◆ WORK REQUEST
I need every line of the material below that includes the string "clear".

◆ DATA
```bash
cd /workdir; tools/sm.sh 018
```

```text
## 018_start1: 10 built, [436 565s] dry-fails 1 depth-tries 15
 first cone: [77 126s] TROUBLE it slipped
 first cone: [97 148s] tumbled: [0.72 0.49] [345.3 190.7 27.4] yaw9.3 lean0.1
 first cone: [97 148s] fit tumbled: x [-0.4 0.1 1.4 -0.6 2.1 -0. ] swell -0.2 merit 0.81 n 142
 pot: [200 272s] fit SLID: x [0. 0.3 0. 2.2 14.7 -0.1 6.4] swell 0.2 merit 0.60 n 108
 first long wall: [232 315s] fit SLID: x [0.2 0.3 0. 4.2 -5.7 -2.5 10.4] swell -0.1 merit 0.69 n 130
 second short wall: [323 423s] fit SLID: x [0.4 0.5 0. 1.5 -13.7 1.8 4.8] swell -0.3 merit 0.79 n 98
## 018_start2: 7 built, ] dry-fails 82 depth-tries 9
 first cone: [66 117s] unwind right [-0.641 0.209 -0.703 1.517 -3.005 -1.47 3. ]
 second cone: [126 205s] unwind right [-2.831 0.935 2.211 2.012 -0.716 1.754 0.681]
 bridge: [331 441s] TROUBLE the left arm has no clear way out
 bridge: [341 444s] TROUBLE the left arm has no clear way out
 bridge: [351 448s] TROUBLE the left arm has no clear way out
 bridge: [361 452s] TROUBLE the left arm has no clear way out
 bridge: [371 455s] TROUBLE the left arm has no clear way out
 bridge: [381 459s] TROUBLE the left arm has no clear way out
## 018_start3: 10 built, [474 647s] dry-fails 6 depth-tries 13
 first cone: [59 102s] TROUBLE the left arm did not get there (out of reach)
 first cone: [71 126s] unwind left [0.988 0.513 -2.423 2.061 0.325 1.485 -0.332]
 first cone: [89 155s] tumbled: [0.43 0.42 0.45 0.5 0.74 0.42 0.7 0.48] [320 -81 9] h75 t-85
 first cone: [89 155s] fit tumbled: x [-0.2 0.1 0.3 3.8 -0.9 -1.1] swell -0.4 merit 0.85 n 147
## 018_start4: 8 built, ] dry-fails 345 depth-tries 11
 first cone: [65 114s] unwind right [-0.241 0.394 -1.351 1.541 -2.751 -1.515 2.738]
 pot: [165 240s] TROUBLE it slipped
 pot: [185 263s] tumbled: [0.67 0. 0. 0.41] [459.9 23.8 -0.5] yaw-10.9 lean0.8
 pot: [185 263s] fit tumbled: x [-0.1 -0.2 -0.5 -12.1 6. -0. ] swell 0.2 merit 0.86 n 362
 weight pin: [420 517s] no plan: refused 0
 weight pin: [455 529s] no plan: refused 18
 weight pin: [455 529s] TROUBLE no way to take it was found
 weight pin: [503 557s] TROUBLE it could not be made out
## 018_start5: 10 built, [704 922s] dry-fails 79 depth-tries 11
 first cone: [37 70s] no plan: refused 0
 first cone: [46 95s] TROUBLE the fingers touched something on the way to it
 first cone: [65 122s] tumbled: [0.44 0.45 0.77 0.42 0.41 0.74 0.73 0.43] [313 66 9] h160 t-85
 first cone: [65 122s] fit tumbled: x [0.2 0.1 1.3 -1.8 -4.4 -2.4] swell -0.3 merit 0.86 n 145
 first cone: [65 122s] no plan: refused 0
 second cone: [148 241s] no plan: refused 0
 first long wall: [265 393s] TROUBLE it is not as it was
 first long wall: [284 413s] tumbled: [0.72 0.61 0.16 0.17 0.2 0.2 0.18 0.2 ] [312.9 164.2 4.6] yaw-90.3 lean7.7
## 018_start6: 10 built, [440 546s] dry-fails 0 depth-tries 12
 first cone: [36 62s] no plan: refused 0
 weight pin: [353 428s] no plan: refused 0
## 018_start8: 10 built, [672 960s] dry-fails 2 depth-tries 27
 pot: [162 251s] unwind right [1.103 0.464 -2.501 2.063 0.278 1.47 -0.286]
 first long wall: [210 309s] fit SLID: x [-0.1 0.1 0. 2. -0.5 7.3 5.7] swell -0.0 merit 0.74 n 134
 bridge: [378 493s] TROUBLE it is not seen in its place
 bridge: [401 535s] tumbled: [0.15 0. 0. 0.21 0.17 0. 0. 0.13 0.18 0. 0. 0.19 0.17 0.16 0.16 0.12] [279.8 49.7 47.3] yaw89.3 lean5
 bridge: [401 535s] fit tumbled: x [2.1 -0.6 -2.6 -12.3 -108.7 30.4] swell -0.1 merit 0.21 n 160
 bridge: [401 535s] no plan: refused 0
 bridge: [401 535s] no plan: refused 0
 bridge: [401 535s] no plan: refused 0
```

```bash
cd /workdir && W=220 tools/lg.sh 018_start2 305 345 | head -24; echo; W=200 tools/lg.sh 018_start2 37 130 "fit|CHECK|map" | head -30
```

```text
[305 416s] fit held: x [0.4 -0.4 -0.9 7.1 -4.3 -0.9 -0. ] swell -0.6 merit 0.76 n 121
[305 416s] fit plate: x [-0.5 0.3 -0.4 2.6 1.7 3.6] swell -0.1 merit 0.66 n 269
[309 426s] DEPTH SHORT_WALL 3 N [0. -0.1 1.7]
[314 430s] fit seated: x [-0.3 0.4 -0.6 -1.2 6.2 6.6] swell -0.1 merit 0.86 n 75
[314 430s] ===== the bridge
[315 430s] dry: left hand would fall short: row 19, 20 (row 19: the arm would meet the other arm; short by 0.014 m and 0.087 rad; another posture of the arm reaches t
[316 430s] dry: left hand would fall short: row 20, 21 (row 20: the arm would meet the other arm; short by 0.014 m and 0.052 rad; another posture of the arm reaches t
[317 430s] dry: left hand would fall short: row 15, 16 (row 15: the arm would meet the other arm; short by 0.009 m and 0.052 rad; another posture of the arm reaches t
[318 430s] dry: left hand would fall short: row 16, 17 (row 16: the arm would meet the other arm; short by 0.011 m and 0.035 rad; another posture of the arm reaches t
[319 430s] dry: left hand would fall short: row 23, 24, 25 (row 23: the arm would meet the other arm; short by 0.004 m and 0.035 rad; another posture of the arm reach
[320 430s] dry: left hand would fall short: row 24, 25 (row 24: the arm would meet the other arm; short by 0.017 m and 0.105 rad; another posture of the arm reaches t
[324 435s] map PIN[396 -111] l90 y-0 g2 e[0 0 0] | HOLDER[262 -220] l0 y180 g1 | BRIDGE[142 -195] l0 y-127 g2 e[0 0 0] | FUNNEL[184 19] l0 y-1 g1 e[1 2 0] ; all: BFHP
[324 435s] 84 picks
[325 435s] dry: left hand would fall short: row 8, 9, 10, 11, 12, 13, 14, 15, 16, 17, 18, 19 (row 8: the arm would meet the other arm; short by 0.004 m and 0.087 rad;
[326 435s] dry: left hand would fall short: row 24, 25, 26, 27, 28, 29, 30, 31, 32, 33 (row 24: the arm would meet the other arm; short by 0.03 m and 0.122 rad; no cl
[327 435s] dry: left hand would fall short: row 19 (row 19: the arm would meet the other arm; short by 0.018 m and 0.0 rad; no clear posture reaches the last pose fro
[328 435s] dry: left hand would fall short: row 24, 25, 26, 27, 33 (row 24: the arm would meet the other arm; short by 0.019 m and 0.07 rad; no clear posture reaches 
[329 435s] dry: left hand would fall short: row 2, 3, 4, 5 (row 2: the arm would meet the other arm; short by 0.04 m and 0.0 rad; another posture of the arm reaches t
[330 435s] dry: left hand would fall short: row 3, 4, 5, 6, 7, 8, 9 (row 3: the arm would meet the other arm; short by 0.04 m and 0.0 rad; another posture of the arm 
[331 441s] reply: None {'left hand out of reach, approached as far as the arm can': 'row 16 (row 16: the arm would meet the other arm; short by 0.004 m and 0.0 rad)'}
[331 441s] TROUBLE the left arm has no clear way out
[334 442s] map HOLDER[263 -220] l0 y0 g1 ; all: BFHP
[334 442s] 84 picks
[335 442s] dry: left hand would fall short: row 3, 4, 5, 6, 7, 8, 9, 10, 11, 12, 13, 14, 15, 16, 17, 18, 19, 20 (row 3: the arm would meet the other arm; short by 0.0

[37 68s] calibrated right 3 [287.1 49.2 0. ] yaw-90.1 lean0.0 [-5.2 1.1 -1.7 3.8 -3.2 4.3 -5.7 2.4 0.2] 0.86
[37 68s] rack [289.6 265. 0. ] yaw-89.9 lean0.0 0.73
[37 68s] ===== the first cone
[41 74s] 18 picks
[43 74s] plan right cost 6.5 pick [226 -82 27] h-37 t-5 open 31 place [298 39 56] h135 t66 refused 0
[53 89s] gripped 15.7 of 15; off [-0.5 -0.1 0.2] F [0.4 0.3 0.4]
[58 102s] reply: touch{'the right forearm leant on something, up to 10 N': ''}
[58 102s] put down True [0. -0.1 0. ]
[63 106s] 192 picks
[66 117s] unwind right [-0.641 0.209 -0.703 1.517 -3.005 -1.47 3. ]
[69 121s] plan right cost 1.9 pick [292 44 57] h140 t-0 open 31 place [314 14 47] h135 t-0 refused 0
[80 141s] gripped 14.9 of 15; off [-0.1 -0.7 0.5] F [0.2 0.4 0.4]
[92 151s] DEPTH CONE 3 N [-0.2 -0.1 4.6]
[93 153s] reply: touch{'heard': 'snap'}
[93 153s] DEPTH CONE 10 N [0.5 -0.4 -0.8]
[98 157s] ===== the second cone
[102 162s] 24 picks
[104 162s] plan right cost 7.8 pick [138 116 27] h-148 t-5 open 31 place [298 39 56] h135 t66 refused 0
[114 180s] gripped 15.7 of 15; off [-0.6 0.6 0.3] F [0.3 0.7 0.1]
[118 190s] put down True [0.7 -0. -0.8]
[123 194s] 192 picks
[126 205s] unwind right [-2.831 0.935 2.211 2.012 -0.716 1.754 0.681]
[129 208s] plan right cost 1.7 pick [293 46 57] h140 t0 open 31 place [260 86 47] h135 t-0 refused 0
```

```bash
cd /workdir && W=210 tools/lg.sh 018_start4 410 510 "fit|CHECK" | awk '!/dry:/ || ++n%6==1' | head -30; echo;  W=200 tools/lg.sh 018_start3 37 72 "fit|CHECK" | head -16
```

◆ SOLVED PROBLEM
 bridge: [331 441s] TROUBLE the left arm has no clear way out
 bridge: [341 444s] TROUBLE the left arm has no clear way out
 bridge: [351 448s] TROUBLE the left arm has no clear way out
 bridge: [361 452s] TROUBLE the left arm has no clear way out
 bridge: [371 455s] TROUBLE the left arm has no clear way out
 bridge: [381 459s] TROUBLE the left arm has no clear way out
[327 435s] dry: left hand would fall short: row 19 (row 19: the arm would meet the other arm; short by 0.018 m and 0.0 rad; no clear posture reaches the last pose fro
[328 435s] dry: left hand would fall short: row 24, 25, 26, 27, 33 (row 24: the arm would meet the other arm; short by 0.019 m and 0.07 rad; no clear posture reaches 
[331 441s] TROUBLE the left arm has no clear way out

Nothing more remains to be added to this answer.